Income-Tax (No. 2) Bill, 2025 – Passed in Lok Sabha on 11 August 2025
The Income-Tax (No. 2) Bill, 2025 replaces the old Income-tax Act, 1961 after more than six decades. It aims to simplify, modernise, and make compliance easier for taxpayers, while incorporating most of the 285 recommendations made by the Parliamentary Select Committee.
Legislative Journey & Background
- The original Income-tax Bill, 2025 was introduced on February 13, 2025, referred to a Select Committee chaired by MP Baijayant Panda. The committee submitted its recommendations on July 21, 2025, including 285 suggestions (32 flagged as major)
- A revised version—Income-tax (No. 2) Bill, 2025—was presented and swiftly passed without debate on August 11, 2025
10 Key Changes in the New Law
- Higher Basic Exemption Limit
- Under the new tax regime, income up to ₹12 lakh is tax-free.
- With a standard deduction of ₹75,000, the effective no-tax limit becomes ₹12.75 lakh.
- Revised Tax Slabs (for FY 2025–26 onwards)
- ₹0 – ₹4 lakh → Nil
- ₹4 – ₹8 lakh → 5%
- ₹8 – ₹12 lakh → 10%
- ₹12 – ₹16 lakh → 15%
- ₹16 – ₹20 lakh → 20%
- ₹20 – ₹24 lakh → 25%
- Above ₹24 lakh → 30%
- Higher Rebate Under Section 87A
- Full rebate up to ₹60,000 or tax payable (whichever is lower) for eligible taxpayers.
- Massive Reduction in Sections
- Old Act had over 800 sections; the new law has 536 sections in 23 chapters with 16 schedules.
- Unified “Tax Year” Concept
- Replaces “Previous Year” and “Assessment Year” terms with a single “Tax Year” for easier understanding.
- Faceless & Digital Assessments
- All assessments and appeals to be conducted online, minimising personal interface and scope for harassment.
- Refunds Even After Deadline
- Taxpayers can claim TDS/TCS refunds even after the filing deadline without penalty.
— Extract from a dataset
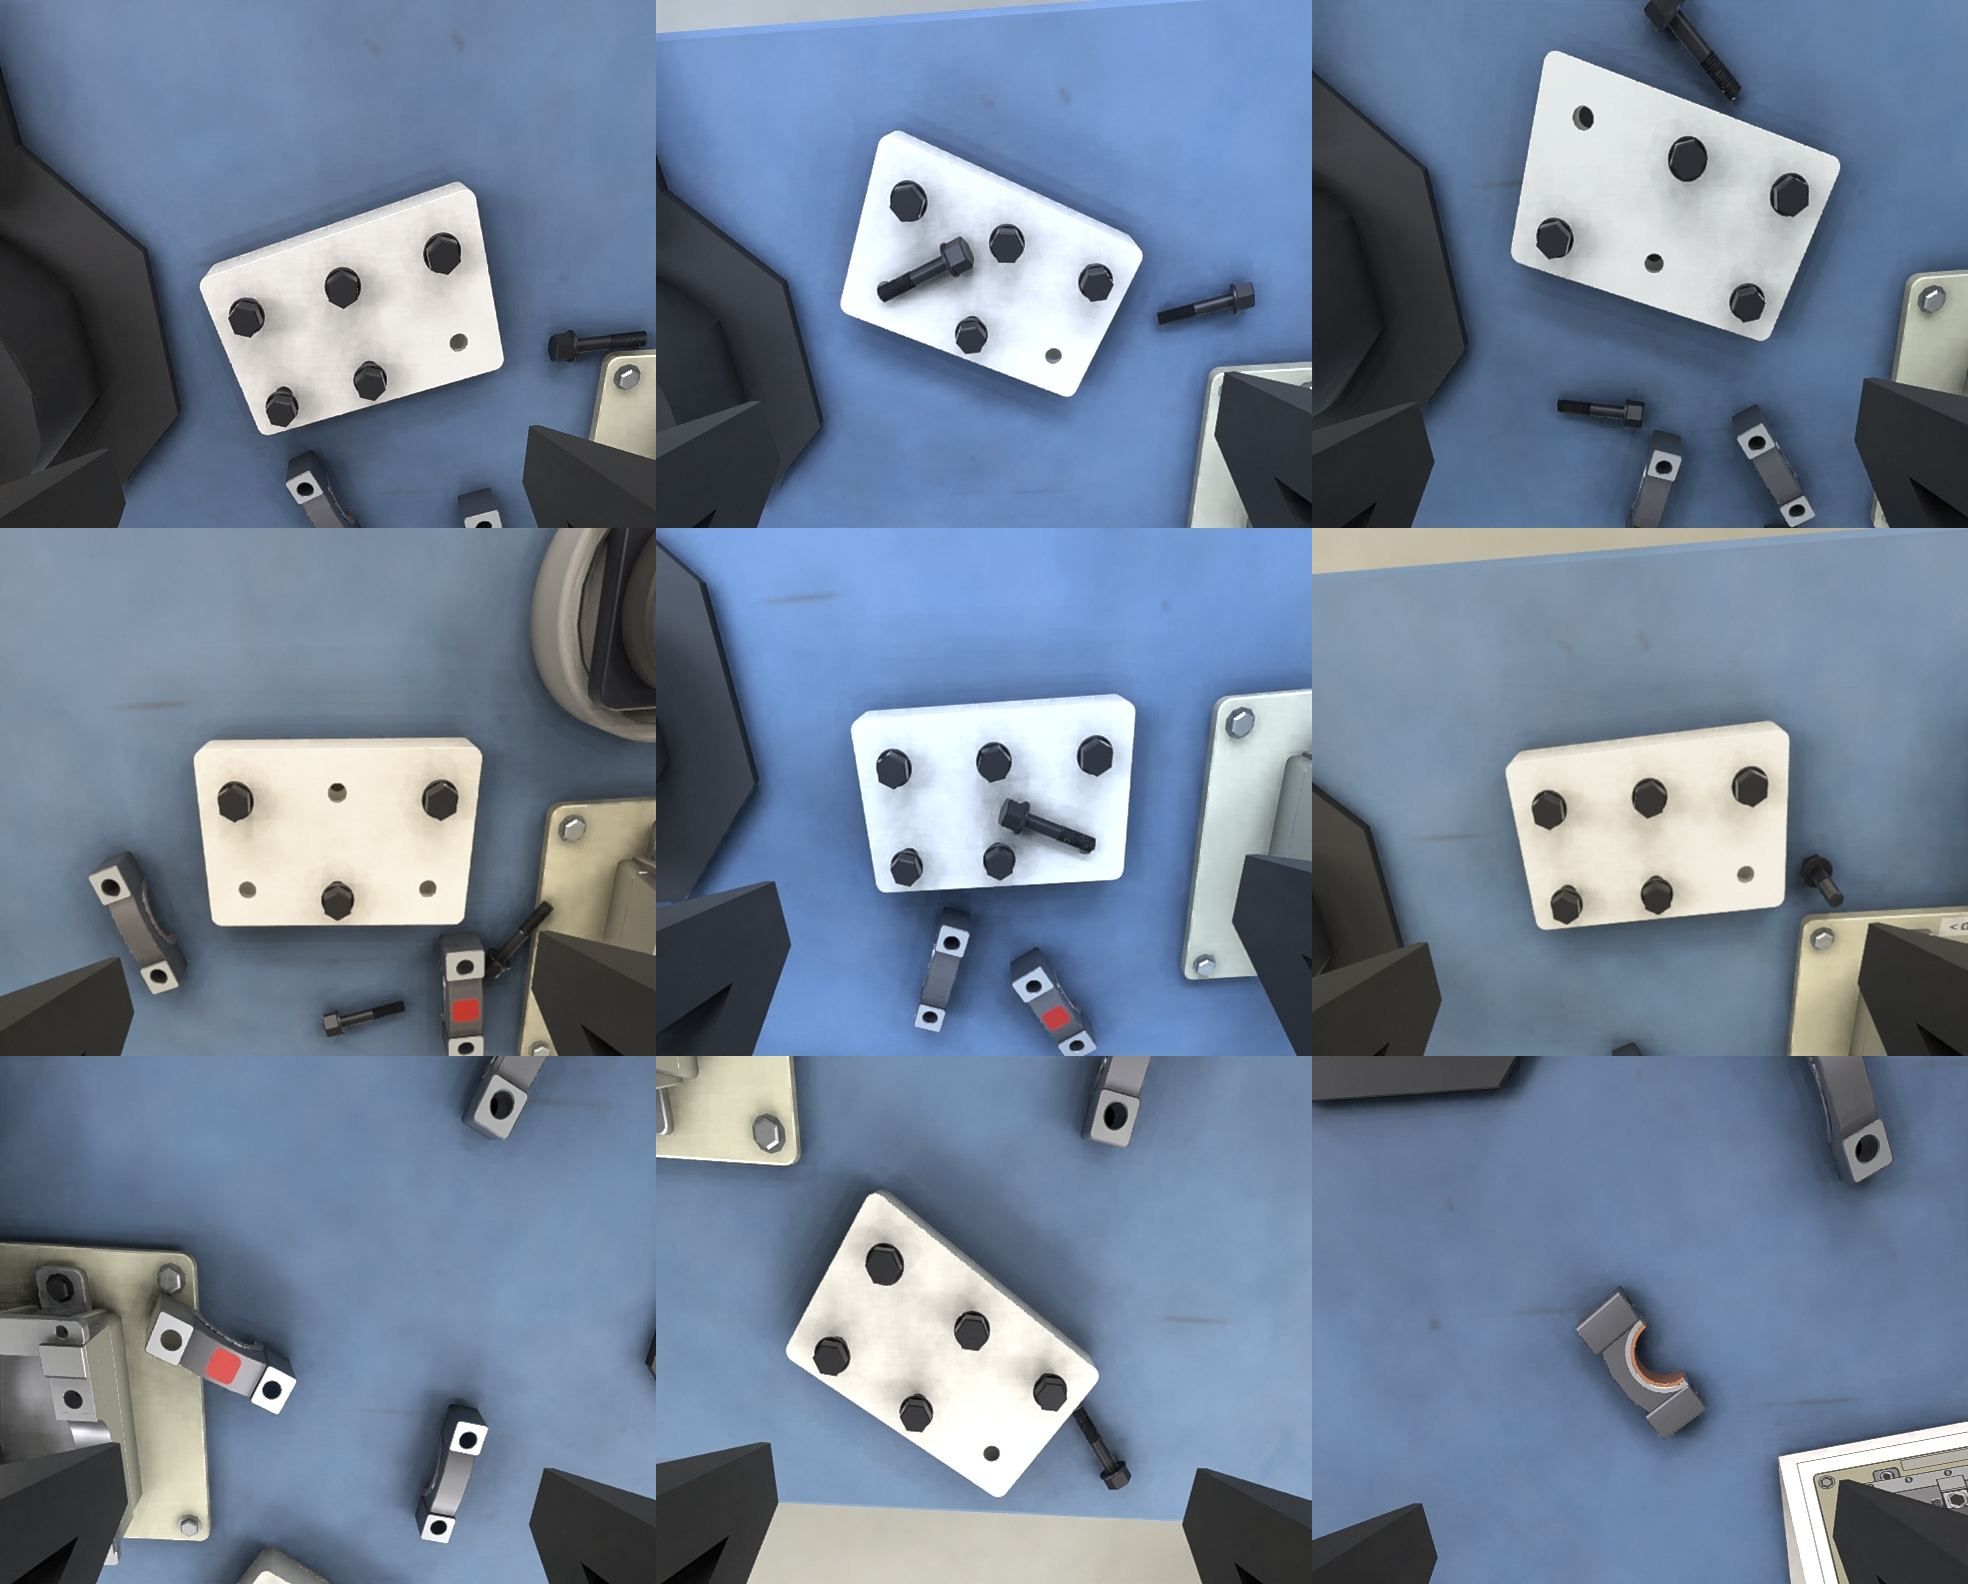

- One of the most crucial amendments in the updated bill is the revision of Clause 263, which addresses the eligibility for claiming income-tax refunds. The original draft included a provision—Clause 263(1)(a)(ix)—that could have been interpreted to mean that a taxpayer could only claim a refund if their tax return was filed on or before the statutory due date. This represented a significant departure from the established legal position, where refunds could be claimed even for belatedly filed returns. Recognising the potential for this to cause undue hardship and create ambiguity, the newly introduced bill has completely omitted this restrictive clause
- Nil-TDS Certificates
- Individuals with no tax liability can obtain advance certificates to prevent tax deduction at source.
- Clarity on Deductions
- Clear provisions for standard deduction on house property income, pre-construction interest on home loans, and deduction for inter-corporate dividends.
- Regulation on Anonymous Donations
- Religious and charitable trusts cannot accept anonymous donations unless they are engaged in social services.
Other Highlights
- Retains core philosophy of SIMPLE: Streamlined, Integrated, Minimized litigation, Practical, Learning-oriented, Efficient.
- Allows nil TCS on certain education remittances under LRS.
- Brings uniform rules for carry-forward and set-off of losses.
- Strengthens taxpayer rights by mandating prior notice before enforcement action.